Tentu ini bagaikan pisau bermata dua. Di satu sisi, Semilir ingin memperkenalkan dan melestarikan budaya, tapi di sisi lainnya, tidak sesuai dengan prinsip Semilir yang ramah lingkungan.
Oleh karena itu, Alfira Oktaviani membatasi hanya menggunakan sekitar 100 lembar kain lantung dalam setahun. Semilir juga memaksimalkan penggunaan kain lantung hingga tidak bersisa.
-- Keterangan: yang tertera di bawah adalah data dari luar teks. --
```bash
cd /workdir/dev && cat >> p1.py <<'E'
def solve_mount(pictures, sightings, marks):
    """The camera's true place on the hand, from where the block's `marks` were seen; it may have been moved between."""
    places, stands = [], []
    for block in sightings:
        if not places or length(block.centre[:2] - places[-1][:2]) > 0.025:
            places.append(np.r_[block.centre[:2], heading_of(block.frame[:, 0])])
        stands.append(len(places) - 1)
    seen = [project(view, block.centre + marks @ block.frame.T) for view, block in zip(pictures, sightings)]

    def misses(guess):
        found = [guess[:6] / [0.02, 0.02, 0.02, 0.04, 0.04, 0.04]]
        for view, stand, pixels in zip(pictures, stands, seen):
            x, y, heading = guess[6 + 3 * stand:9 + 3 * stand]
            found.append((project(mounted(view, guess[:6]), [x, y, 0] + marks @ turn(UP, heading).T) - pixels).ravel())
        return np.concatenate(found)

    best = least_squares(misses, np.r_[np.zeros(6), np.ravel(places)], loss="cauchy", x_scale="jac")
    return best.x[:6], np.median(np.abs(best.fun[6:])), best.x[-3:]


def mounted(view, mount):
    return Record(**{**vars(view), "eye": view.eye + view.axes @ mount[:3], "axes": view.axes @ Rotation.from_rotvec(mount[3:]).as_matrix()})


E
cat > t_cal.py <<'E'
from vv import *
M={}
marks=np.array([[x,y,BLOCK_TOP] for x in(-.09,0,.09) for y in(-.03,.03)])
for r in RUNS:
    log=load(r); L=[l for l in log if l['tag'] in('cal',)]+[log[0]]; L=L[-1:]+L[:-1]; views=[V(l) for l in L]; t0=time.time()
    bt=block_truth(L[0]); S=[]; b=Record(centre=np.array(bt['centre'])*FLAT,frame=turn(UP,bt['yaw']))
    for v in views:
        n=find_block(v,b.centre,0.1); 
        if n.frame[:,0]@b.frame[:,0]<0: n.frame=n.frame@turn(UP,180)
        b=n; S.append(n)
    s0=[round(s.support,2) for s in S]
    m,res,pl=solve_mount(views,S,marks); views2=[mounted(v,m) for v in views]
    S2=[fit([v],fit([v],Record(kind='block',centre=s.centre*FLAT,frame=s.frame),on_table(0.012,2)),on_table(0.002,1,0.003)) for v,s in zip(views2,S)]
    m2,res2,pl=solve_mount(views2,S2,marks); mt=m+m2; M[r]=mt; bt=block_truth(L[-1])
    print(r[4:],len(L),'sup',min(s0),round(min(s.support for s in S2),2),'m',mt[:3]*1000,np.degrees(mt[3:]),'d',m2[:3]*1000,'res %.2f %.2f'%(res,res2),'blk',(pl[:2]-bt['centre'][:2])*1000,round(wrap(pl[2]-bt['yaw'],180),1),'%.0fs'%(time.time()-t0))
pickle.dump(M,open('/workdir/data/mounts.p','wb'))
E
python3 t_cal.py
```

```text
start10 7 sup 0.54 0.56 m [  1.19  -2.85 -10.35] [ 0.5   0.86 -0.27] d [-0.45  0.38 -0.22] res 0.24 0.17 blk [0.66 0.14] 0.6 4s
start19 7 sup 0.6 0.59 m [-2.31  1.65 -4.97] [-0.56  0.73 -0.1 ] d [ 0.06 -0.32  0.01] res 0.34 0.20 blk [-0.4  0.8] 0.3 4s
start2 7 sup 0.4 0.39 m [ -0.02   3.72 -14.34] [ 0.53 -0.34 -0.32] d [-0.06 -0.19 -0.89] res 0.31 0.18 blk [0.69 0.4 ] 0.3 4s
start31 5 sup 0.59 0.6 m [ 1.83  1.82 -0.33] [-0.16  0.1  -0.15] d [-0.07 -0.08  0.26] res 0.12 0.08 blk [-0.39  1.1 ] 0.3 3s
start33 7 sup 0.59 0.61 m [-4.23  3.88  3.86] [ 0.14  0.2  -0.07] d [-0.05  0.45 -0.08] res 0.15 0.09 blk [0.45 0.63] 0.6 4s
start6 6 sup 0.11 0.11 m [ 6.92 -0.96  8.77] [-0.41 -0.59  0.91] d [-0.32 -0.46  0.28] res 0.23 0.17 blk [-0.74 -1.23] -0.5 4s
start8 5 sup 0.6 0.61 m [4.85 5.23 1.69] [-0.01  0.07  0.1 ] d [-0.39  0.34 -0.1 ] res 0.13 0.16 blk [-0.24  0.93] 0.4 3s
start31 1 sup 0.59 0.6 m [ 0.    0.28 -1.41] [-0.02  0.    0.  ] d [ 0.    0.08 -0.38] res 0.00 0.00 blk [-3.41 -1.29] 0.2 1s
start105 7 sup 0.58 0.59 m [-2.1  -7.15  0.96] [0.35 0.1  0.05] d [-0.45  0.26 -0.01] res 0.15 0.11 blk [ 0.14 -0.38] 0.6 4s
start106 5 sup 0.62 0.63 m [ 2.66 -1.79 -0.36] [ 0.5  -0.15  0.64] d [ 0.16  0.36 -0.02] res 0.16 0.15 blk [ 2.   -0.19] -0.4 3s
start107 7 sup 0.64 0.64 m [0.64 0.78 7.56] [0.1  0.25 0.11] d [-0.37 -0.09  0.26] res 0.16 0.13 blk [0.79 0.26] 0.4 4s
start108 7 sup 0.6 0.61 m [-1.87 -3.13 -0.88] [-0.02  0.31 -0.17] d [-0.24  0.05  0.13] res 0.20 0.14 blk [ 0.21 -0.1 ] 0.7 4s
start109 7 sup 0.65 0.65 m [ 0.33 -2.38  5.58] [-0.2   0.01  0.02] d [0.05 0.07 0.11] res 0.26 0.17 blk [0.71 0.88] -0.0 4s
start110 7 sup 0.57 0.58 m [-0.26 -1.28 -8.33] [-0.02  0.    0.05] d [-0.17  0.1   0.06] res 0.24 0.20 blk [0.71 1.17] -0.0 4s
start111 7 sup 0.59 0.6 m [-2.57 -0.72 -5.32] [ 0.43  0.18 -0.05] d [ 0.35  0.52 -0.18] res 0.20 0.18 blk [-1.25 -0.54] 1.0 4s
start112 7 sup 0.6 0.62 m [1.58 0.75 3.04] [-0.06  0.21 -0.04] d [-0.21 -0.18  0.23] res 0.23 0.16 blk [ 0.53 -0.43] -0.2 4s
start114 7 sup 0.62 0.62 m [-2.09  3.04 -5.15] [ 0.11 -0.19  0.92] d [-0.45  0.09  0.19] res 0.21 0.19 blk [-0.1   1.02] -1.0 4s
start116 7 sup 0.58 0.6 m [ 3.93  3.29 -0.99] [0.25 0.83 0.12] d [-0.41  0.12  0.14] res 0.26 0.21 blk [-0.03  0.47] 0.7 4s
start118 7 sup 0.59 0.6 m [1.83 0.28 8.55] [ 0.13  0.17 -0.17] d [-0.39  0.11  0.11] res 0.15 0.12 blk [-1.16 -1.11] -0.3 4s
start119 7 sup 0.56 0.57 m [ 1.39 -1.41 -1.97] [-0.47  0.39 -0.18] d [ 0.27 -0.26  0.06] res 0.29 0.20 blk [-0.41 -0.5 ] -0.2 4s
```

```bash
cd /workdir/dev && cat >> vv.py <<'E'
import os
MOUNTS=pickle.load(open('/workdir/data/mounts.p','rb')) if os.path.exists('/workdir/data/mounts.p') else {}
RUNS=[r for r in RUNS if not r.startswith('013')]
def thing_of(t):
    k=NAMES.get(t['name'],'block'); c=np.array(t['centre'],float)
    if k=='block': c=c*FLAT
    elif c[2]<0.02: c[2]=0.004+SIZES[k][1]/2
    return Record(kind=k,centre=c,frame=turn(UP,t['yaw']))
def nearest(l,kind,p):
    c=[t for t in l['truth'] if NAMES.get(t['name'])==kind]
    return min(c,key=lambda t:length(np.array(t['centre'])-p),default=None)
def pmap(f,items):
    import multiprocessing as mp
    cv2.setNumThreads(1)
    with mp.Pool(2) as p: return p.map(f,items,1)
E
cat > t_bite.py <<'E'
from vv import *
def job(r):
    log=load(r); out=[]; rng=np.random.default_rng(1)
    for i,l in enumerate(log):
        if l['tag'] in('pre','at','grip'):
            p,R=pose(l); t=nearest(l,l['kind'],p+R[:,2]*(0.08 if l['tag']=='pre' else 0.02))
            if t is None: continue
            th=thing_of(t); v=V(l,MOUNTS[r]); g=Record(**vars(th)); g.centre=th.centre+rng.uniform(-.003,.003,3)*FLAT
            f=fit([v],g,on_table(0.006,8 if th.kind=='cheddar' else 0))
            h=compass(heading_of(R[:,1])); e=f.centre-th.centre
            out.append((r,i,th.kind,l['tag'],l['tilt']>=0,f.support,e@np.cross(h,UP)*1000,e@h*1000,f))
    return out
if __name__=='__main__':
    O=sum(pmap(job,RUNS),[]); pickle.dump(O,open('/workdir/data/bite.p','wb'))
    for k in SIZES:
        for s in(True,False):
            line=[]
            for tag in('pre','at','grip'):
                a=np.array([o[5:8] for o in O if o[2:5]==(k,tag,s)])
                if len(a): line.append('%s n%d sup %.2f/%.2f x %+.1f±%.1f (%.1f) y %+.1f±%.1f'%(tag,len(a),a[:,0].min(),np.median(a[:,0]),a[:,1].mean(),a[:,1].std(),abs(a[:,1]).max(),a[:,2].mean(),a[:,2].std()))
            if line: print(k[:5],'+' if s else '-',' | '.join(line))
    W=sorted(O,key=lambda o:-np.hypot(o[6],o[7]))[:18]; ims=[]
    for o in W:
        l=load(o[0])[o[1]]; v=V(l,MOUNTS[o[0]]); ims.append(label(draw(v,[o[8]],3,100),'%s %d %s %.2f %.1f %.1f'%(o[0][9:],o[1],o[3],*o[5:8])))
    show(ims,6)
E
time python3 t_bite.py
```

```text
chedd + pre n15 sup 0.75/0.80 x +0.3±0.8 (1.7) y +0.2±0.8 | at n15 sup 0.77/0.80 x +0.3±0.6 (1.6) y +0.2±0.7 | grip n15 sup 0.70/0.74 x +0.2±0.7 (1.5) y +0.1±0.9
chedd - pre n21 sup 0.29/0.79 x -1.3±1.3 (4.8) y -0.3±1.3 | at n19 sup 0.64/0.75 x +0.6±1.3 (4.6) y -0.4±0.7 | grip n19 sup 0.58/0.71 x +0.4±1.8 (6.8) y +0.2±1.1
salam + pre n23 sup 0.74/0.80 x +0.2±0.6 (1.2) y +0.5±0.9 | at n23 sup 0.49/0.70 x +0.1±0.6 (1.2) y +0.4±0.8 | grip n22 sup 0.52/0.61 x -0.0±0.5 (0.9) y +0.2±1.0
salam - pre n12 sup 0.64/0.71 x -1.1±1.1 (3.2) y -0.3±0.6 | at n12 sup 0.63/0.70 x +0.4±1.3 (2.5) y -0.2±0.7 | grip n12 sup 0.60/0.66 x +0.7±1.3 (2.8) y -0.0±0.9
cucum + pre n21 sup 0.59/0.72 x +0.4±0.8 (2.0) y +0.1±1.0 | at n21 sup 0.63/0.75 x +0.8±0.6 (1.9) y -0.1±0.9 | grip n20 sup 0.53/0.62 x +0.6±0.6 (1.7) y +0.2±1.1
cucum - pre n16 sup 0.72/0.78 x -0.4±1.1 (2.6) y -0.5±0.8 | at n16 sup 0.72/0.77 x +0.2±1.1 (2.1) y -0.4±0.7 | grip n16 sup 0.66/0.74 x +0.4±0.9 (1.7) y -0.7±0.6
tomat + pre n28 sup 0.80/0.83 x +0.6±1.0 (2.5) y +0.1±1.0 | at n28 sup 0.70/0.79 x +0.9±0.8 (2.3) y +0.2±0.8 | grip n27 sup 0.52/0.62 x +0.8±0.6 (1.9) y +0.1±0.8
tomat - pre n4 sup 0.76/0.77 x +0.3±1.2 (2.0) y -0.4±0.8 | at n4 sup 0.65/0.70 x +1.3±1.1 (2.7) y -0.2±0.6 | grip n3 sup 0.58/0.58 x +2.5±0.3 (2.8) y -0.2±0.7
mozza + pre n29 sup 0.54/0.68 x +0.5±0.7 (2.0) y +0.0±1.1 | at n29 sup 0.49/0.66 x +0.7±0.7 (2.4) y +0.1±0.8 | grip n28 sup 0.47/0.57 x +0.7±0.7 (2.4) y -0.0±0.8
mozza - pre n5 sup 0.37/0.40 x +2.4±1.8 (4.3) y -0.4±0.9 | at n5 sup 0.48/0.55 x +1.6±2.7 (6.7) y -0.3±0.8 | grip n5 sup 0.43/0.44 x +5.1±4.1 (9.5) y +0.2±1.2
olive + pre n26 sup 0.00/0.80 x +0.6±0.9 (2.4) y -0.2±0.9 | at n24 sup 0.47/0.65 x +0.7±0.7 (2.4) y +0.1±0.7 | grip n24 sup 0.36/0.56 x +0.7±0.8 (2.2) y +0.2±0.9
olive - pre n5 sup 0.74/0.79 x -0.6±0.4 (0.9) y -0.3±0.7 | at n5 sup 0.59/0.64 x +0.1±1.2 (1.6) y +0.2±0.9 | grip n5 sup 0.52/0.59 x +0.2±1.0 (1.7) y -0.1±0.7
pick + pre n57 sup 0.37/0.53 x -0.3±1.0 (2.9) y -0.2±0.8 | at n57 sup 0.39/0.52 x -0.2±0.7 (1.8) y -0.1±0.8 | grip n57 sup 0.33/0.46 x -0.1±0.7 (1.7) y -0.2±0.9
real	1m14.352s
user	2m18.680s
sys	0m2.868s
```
Kalaupun ada sisa, dijadikan pupuk. Begitu pula dengan dedaunan atau bunga yang digunakan dalam proses pembuatan motif kain.
Selain itu, Alfira Oktafiani bekerjasama dengan Dinas Lingkungan Hidup dan Kehutanan (DLHK) Provinsi Bengkulu untuk memberikan sosialisasi mengenai keberlanjutan dan pelestarian alam, serta menyediakan lahan dan memasok bibit pohon terap secara gratis untuk para pengrajin di Desa Papahan.
Sejauh ini, sudah solusi terbaik yang bisa dilakukan oleh pihak Semilir supaya meminimalisir penebangan pohon, tapi tetap bisa mengenalkan kulit kayu lantung sebagai warisan budaya tak benda, yang memiliki value yang tinggi ke masyarakat. Harapannya, juga bisa sampai UNESCO. Supaya lebih membanggakan Indonesia.
Baca juga: Cara merawat tas kulit
Penutup
Senang sekali mengetahui ada produk fashion yang eco friendly, mengangkat budaya Indonesia, ditambah lagi memberdayagunakan masyarakat sekitar. Bahkan saat pandemi, Semilir tetap merangkak bangkit kembali.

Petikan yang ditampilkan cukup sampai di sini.